Y eso que, de primeras, la de Kriegel parece una de tantas biografías «comercialmente atractivas» y «moralmente edificantes» que saturan los centros comerciales. O la versión deportiva de una nueva entrega de Behind the Music, con su manida colección de clichés y su estructura arquetípica de ascenso-caída-ascenso-redención final —mientras más ves más bobos e intercambiables resultan—. Pero Pistol no es nada de eso. Para empezar porque aquí hay muy poco, por no decir ninguno, sesgo del autor. Cero hagiografía. Muy al contrario, es un trabajo altamente documentado, alimentado con las opiniones de innumerables personas que «estuvieron allí». Después, debido a que su autor tiene la clara voluntad de no «cargar las tintas», sabedor de que tiene entre manos un relato que es impactante, poderoso y conmovedor por sí mismo. Y, finalmente —y lo más importante— porque la historia de «Pistol Pete» es pura y sobrecogedora mitología americana con ribetes de «misterio sureño». Podría perfectamente ser un libro negro de Dirty Works o un nuevo hallazgo de la colección Al margen de Sajalín. Literatura del sueño americano y su pesadillesco reverso, con el bello «juego de Naismith» como telón de fondo.

Pistol es la narración de la obsesión y la frustración por un deporte que se convierte tanto en la alegría y orgullo como en la ruina de la familia Maravich. Y Mark Kriegel hace un trabajo inmenso al mostrárnoslo todo. Su libro es el retrato, complejo y volcánico, de la relación imposible entre un padre y un hijo, Press y Pete Maravich, Dédalo e Ícaro del baloncesto, condenados a comunicarse a través de un balón mientras el hogar familiar salta por los aires. Los métodos, tan innovadores como tiránicos, del progenitor-entrenador.

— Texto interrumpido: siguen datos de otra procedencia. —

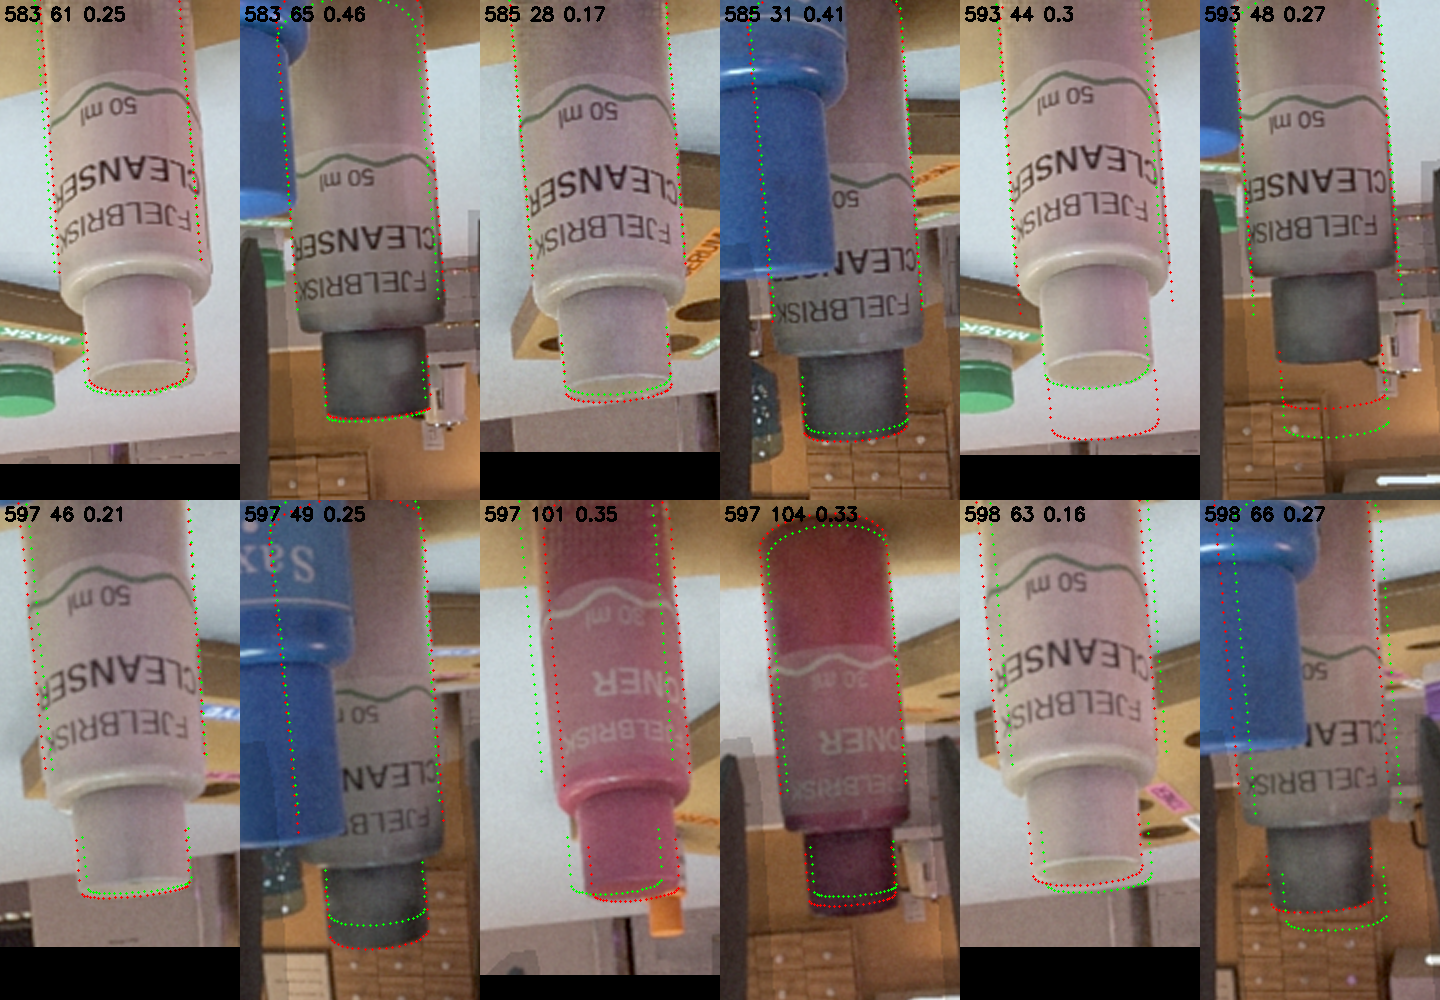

Su ambición desmesurada en conseguir que su vástago no solo fuera el mejor, sino «lo nunca visto». El niño prodigio destinado a ser «el chico con el contrato de un millón de dólares», dinamitando cualquier tipo de expectativa, promediando la ridícula marca, jamás superada, de 44,2 puntos por partido en Louisiana State University (LSU)… ¡antes de que se crease la línea de tres puntos! La entronización fulgurante de un introvertido adolescente en leyenda. Un joven por el que, literalmente, construir estadios, su propia iglesia sureña. La estrella más rutilante que nunca aterrizara en la NBA…

…Y su peor enemigo. Porque Pistol es también la disección de la exagerada presión de ser un ídolo sin habilidades sociales, un icono mediático cuando apenas era capaz de comunicarse sin la pelota de por medio. La carga grotesca de ser «el mesías blanco» de un deporte de negros. El estigma de ser un genio de extravagante estilo individual en un deporte de equipo. La fama pésimamente llevada regada con alcohol y un ritmo de vida de estrella del rock excéntrica y caprichosa. Y las recurrentes lesiones, devastadoras cual crucifixiones públicas. Como si el storyboard lo escribiera el más retorcido de los guionistas o, ya puestos, Flannery O’Connor, una vez llegó a ser profesional para Maravich jugar al baloncesto, su refugio, se transformó en maldición.

Queda la prórroga del partido, donde la contienda aún depara un triple de giros inesperados —aunque más americanos que la comida insalubre— al lector: religión, muerte y legado. La naturaleza inmortal del mito persiguiendo y perdurando tanto entre las generaciones de aficionados y su familia, incluso después de la temprana muerte de Maravich. Por si no ha quedado suficientemente claro, Pistol es una lectura «de altura», incluso para los que no seáis aficionados —lo siento por vosotros— del baloncesto. Una grandiosa, faustiana biografía transformada en la más absorbente literatura.